SAWT BEIRUT INTERNATIONAL

| 28 January 2023, Saturday |

Après la visite de Poutine…Craintes d’entraîner la Biélorussie dans la guerre

La visite du président russe Vladimir Poutine en Biélorussie a fait craindre qu’il n’entraîne Minsk dans la guerre en Ukraine, le dirigeant russe et son homologue biélorusse Alexandre Loukachenko annonçant davantage d’exercices conjoints et Kiev mettant en garde contre une éventuelle nouvelle invasion du nord.

La dirigeante de l’opposition biélorusse, Svyatlana citée par Newsweek, a déclaré que son pays n’était « pas à vendre ».

Poutine a effectué une rare visite en Biélorussie hier pour la première fois depuis le début de la guerre ukrainienne en février, au milieu de spéculations selon lesquelles il tente de « renforcer le bras de Loukachenko pour s’impliquer davantage dans son invasion chancelante ».

Bien que Loukachenko n’ait pas envoyé de troupes en Ukraine, il a été l’un des rares dirigeants mondiaux à soutenir publiquement la guerre largement condamnée, notant que son gouvernement entretient des liens étroits avec le Kremlin, permettant même aux troupes russes d’entrer en Ukraine par la frontière biélorusse, lui donnant un accès plus proche à Kiev.

La rencontre de Loukachenko avec Poutine a été condamnée par Tsikhanouskaya, une dirigeante de l’opposition pro-démocratie en Biélorussie qui vit en exil, car la liberté de dissidence est limitée dans cet État autoritaire.

Selon le rapport du magazine américain, Tsikhanouskaya a écrit sur Twitter: « La Biélorussie n’est pas à vendre. Notre indépendance n’est pas à vendre. Le dictateur Loukachenko ne peut pas conclure d’accords au nom de notre peuple, il ne représente que lui-même » ajoutant que Loukachenko « assumera la responsabilité de ses crimes contre les Biélorusses et les Ukrainiens ».

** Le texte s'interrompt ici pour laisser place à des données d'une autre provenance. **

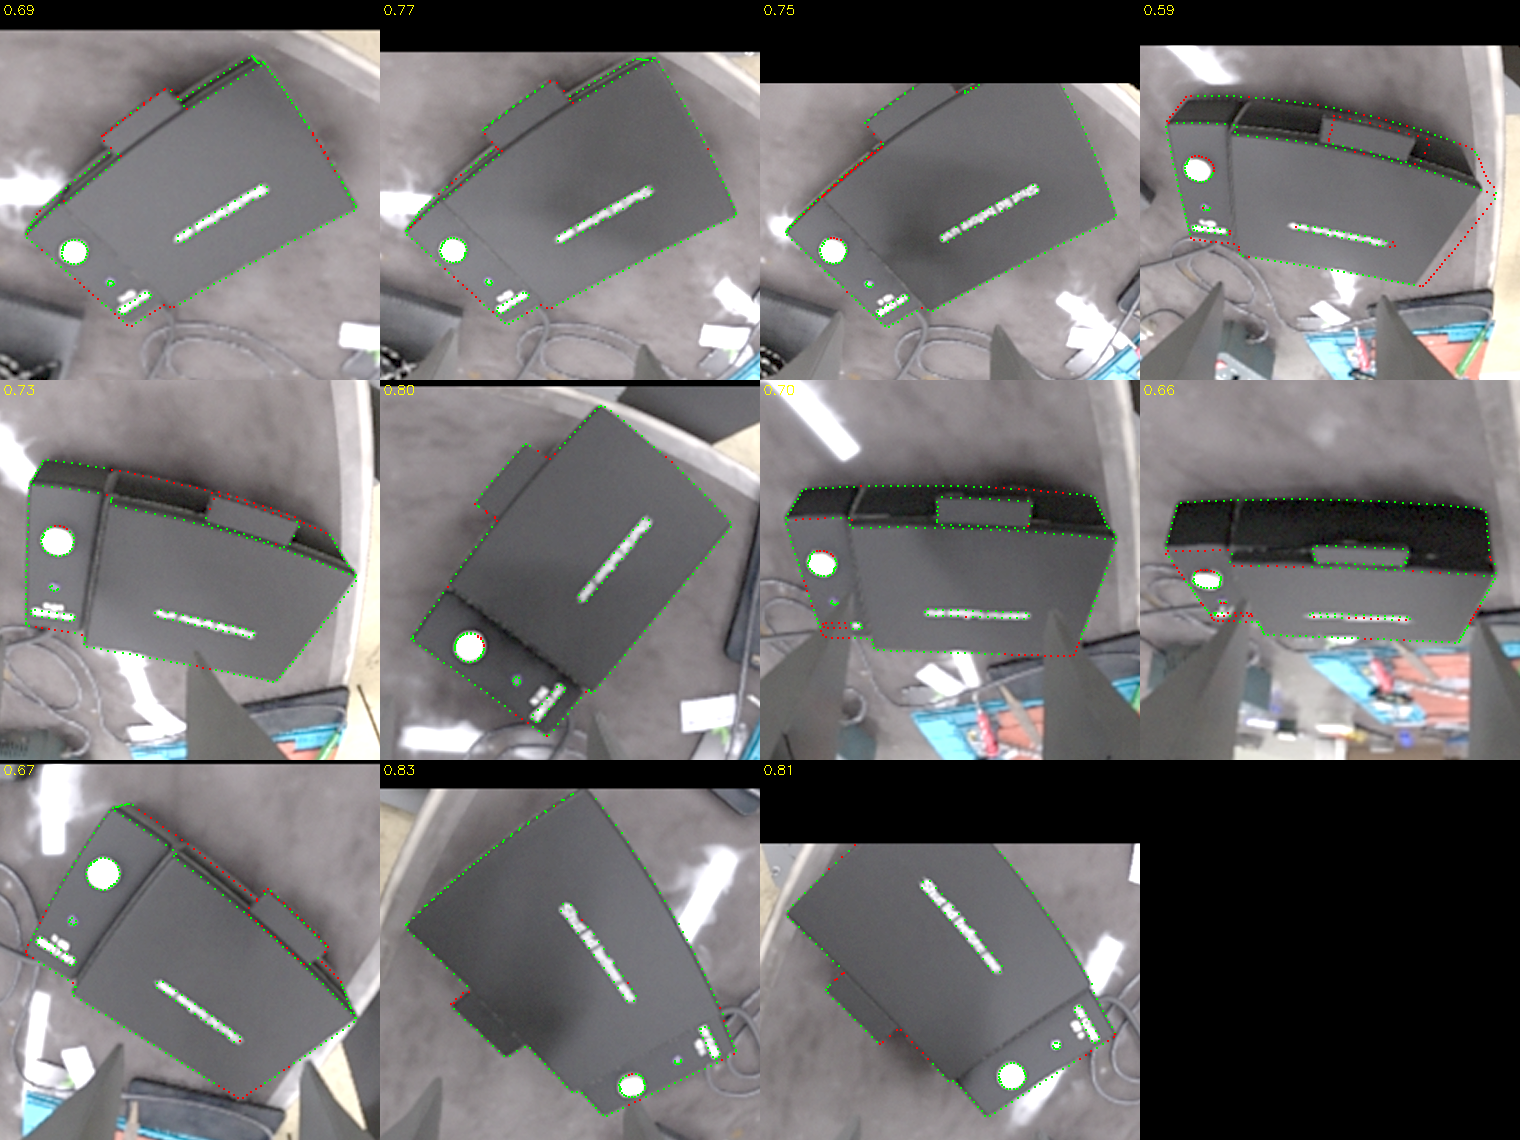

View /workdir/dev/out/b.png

La réunion intervient après que la Biélorussie a intensifié les exercices militaires au cours des dernières semaines, son armée ayant annoncé la semaine dernière son intention de vérifier l’état de préparation au combat de ses forces et organisant également des exercices de lutte contre le terrorisme plus tôt ce mois-ci.

En revanche, Anna Ohanian, chercheuse principale au Carnegie Endowment for International Peace, a déclaré à Newsweek que les critiques de Tsikhanouskaya sont peu susceptibles d’influencer le discours biélorusse « parce que Loukachenko dirige un État autoritaire dans lequel la dissidence est étouffée ».

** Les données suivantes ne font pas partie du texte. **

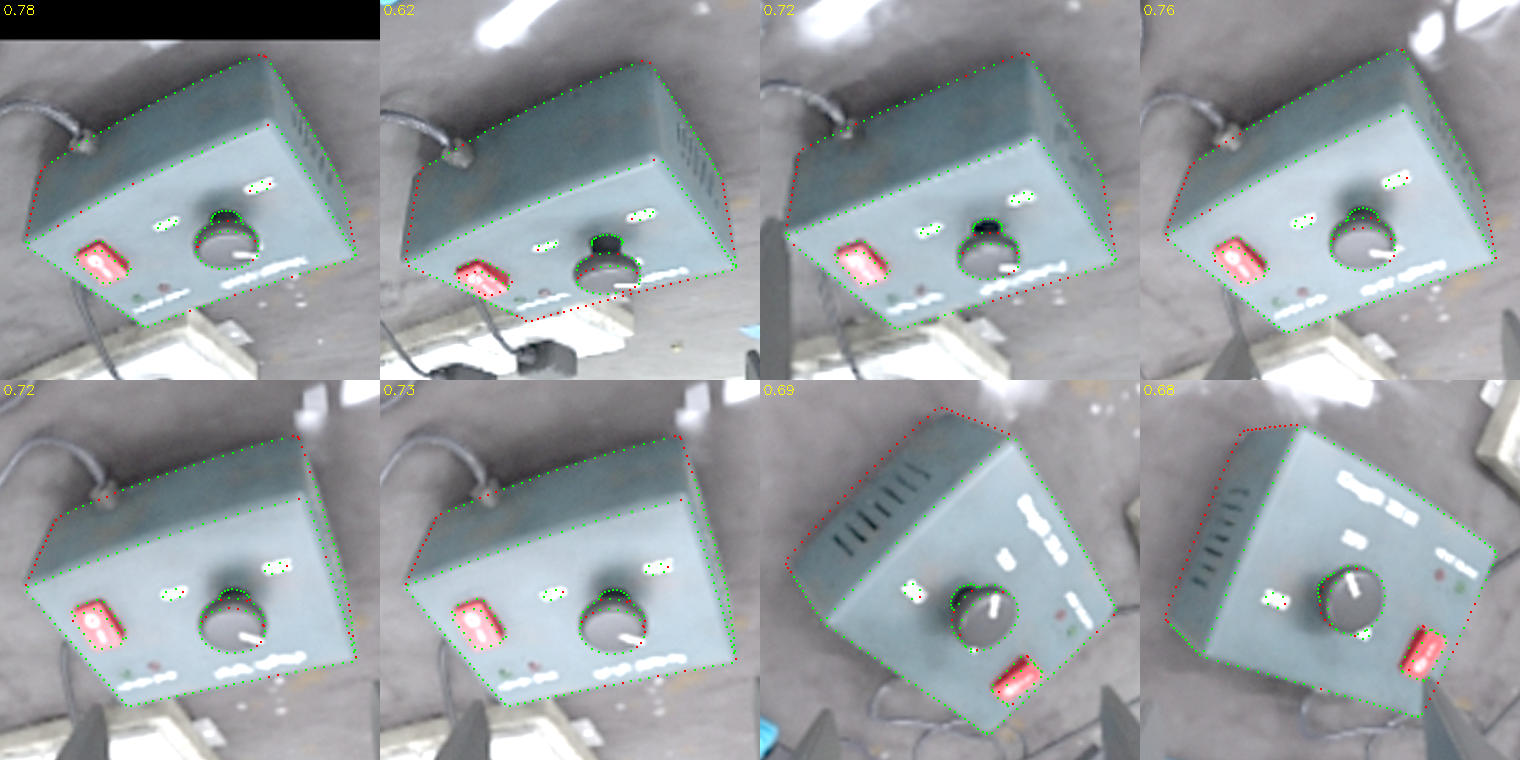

Cependant, Ohanian a déclaré qu’il est peu probable que de nombreux Biélorusses répondent à la réunion de Poutine et Loukachenko avec un soutien, soulignant les liens sociétaux profonds entre de nombreux Biélorusses et Ukrainiens qui rendraient difficile pour Loukachenko de rejoindre officiellement « l’invasion » de Poutine.

« Je pense que seuls les gens deviendront nerveux si Loukachenko tente d’entraîner la Biélorussie dans cette guerre aux côtés d’une puissance perdante. Je veux dire, tactiquement et stratégiquement, il est suicidaire pour n’importe quel pays de rejoindre cet état de guerre, où la supériorité de la Russie a été essentiellement éliminée.

La Biélorussie pourrait augmenter les exercices militaires pour attirer les troupes ukrainiennes vers le nord, laissant l’armée dans une position plus fragile dans le sud-est de l’Ukraine, comme dans la région du Donbass, qui connaît actuellement des combats intenses, mais elle a remis en question le succès des forces russes à l’exploiter.

La réunion fait suite aux avertissements répétés de l’Ukraine ces derniers jours selon lesquels les forces russes pourraient se préparer à une nouvelle offensive de la Biélorussie visant à capturer Kiev – à environ 55 miles de la frontière biélorusse – ou à perturber le flux d’armes occidentales en Ukraine via la Pologne.